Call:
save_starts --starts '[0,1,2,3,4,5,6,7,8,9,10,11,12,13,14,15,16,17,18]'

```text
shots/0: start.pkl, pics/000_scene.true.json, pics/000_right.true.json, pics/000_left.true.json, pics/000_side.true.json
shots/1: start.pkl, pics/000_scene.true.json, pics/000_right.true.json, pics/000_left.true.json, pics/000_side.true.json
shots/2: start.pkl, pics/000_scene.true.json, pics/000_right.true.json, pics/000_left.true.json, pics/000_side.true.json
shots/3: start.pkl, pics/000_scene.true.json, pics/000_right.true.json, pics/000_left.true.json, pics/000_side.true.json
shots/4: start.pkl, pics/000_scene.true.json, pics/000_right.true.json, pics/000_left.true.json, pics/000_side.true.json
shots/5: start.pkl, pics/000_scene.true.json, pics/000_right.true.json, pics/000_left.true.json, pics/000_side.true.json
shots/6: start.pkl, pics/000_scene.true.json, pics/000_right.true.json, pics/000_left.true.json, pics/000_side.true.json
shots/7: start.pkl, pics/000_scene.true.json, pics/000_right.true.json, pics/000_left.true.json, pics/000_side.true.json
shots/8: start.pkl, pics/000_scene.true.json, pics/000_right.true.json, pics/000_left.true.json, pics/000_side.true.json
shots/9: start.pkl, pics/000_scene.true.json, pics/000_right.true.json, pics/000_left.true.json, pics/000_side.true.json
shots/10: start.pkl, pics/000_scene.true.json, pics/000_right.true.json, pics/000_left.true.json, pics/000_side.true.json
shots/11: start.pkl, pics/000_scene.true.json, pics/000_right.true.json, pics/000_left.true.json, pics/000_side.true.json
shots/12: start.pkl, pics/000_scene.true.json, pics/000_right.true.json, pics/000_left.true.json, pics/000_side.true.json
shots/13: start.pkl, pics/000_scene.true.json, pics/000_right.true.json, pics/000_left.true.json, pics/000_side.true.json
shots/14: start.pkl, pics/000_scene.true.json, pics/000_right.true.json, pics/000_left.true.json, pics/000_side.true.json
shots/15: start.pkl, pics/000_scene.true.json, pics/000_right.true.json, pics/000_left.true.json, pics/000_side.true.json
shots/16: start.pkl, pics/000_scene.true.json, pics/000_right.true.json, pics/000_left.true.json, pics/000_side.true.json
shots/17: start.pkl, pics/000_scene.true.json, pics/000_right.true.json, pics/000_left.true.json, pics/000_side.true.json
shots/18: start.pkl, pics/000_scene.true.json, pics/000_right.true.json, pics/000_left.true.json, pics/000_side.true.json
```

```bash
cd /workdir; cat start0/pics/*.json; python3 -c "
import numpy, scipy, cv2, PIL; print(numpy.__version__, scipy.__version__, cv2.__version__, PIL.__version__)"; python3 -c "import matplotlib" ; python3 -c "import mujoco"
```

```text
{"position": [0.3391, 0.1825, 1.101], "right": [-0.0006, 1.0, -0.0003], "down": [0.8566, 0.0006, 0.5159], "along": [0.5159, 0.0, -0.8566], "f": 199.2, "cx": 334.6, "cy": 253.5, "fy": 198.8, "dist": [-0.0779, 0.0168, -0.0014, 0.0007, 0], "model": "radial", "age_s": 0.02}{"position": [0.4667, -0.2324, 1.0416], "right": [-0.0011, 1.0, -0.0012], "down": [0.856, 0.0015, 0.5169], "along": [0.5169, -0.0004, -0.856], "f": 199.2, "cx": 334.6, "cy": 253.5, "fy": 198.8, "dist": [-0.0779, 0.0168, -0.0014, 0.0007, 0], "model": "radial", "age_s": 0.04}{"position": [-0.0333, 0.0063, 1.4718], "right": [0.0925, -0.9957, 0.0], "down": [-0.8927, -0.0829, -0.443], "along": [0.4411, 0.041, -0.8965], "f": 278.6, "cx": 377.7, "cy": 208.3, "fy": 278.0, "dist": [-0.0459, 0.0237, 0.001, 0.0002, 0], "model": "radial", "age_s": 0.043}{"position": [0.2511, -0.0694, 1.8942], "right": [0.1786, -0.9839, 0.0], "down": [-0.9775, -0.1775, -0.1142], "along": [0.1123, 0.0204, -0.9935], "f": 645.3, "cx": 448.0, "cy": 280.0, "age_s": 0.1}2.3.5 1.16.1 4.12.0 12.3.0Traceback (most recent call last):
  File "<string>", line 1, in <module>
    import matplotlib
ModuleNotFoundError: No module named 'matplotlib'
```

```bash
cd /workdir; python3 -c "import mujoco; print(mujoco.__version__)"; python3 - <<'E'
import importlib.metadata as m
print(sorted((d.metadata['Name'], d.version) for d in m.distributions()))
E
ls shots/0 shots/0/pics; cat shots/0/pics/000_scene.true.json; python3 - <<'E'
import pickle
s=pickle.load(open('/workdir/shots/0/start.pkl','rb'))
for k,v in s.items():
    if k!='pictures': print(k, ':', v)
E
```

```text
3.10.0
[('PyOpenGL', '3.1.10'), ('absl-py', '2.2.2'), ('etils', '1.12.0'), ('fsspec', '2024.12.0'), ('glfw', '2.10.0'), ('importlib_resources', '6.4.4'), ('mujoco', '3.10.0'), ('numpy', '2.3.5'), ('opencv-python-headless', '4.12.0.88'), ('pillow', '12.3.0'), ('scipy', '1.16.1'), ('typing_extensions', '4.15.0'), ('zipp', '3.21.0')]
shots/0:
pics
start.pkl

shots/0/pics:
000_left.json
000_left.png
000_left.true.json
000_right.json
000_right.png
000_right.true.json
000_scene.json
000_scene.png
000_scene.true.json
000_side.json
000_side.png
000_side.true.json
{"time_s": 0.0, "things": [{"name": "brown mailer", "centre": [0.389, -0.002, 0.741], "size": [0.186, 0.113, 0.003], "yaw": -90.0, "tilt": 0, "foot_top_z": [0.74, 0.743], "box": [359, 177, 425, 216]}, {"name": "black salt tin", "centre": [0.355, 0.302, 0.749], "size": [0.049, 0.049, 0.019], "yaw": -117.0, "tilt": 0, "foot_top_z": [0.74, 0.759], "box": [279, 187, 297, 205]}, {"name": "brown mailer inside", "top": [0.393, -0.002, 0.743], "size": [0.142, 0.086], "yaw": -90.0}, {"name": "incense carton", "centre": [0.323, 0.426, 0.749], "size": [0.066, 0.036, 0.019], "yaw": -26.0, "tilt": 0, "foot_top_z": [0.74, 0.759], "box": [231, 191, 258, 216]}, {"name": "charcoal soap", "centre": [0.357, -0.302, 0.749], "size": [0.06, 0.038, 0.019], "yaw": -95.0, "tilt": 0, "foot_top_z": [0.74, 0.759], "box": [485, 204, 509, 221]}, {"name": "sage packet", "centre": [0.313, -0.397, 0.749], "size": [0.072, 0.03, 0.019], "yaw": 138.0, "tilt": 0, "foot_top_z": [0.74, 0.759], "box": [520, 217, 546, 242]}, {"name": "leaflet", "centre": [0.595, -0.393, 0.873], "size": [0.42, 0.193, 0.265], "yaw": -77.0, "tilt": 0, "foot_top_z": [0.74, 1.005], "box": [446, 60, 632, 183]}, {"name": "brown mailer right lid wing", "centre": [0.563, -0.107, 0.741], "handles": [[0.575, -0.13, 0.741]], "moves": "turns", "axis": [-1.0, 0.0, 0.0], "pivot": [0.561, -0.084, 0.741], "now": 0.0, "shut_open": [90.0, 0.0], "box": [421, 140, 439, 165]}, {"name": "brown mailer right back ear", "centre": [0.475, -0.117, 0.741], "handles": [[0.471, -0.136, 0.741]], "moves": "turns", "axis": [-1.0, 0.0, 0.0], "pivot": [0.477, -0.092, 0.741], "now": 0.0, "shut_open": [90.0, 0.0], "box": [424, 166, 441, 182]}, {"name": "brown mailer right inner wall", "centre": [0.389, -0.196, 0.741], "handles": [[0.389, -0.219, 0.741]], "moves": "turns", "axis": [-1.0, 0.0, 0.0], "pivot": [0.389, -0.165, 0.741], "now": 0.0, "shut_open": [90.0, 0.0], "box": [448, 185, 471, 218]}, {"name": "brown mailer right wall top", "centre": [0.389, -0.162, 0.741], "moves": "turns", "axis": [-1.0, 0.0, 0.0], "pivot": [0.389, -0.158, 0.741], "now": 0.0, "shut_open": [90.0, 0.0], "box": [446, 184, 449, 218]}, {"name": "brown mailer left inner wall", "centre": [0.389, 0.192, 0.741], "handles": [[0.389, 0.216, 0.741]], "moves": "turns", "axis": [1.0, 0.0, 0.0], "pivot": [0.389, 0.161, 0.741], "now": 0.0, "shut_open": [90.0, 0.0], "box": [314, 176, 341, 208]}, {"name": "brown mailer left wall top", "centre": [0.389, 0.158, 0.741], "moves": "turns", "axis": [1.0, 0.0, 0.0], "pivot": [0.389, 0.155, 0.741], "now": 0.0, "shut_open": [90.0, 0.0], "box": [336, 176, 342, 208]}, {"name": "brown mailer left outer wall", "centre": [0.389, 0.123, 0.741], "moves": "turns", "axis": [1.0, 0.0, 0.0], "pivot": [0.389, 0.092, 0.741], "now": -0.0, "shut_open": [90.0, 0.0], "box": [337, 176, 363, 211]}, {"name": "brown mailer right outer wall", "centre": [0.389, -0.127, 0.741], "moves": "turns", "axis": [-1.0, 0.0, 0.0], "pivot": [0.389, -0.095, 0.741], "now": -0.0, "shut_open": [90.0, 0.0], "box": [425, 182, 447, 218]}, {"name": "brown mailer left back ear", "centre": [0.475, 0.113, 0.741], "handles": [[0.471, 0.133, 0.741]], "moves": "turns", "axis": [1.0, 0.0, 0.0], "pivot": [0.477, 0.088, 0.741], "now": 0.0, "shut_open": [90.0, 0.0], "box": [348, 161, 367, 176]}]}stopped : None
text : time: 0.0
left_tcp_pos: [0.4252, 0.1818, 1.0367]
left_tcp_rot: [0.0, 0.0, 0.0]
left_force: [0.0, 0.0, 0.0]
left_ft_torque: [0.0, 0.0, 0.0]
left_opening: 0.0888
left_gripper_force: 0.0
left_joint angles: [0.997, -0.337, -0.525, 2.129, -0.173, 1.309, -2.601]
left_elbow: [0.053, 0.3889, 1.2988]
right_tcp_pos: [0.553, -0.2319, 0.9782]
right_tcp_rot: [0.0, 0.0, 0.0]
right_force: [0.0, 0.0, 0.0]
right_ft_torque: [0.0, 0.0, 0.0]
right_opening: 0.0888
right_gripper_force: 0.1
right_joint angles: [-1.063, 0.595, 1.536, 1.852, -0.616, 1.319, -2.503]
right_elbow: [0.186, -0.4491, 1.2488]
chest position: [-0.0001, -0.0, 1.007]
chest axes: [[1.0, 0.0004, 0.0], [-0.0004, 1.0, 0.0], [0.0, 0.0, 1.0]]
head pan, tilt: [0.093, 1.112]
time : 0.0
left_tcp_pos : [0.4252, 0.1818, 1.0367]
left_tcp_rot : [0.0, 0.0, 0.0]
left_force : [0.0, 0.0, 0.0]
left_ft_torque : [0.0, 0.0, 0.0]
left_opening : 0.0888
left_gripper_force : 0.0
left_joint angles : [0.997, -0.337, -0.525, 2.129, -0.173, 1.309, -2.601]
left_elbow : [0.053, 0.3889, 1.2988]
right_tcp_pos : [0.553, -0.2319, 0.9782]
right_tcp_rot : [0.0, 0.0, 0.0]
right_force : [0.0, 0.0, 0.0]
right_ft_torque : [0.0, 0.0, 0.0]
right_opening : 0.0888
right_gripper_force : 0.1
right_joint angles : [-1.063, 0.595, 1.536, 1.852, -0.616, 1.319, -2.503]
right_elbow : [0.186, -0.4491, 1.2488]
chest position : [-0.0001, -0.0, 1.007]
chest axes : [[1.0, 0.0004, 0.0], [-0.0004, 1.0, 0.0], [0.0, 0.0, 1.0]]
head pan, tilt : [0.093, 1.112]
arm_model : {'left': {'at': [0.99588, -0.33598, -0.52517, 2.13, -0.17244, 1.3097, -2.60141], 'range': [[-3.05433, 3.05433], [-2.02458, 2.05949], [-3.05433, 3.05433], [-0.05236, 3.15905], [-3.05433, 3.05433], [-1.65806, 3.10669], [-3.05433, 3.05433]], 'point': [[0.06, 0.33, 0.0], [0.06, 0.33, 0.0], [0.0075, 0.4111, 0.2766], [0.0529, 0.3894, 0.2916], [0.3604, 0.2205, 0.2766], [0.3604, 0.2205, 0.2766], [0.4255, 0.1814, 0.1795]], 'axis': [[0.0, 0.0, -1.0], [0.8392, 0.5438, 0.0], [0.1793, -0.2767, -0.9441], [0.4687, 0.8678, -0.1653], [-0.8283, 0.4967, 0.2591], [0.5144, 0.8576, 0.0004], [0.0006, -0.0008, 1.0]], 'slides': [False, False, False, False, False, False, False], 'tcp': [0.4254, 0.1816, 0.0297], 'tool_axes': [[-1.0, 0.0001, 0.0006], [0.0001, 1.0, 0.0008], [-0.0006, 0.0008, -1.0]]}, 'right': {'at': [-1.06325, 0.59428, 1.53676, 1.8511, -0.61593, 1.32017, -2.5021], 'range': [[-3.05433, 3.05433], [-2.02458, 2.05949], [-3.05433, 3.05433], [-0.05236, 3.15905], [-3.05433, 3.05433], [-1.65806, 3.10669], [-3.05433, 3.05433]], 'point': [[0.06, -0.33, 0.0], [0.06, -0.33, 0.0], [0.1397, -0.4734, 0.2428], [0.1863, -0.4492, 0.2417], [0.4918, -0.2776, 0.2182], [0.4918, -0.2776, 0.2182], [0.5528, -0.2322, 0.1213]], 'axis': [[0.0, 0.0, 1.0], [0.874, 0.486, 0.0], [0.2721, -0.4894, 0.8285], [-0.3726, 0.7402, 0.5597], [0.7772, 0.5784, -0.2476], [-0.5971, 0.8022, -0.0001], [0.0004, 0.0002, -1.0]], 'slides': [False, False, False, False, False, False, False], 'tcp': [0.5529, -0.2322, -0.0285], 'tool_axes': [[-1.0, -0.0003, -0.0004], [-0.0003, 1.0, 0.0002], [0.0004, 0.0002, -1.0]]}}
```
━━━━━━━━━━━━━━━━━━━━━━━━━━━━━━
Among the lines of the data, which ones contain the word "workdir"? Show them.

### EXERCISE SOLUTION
cd /workdir; cat start0/pics/*.json; python3 -c "
cd /workdir; python3 -c "import mujoco; print(mujoco.__version__)"; python3 - <<'E'
s=pickle.load(open('/workdir/shots/0/start.pkl','rb'))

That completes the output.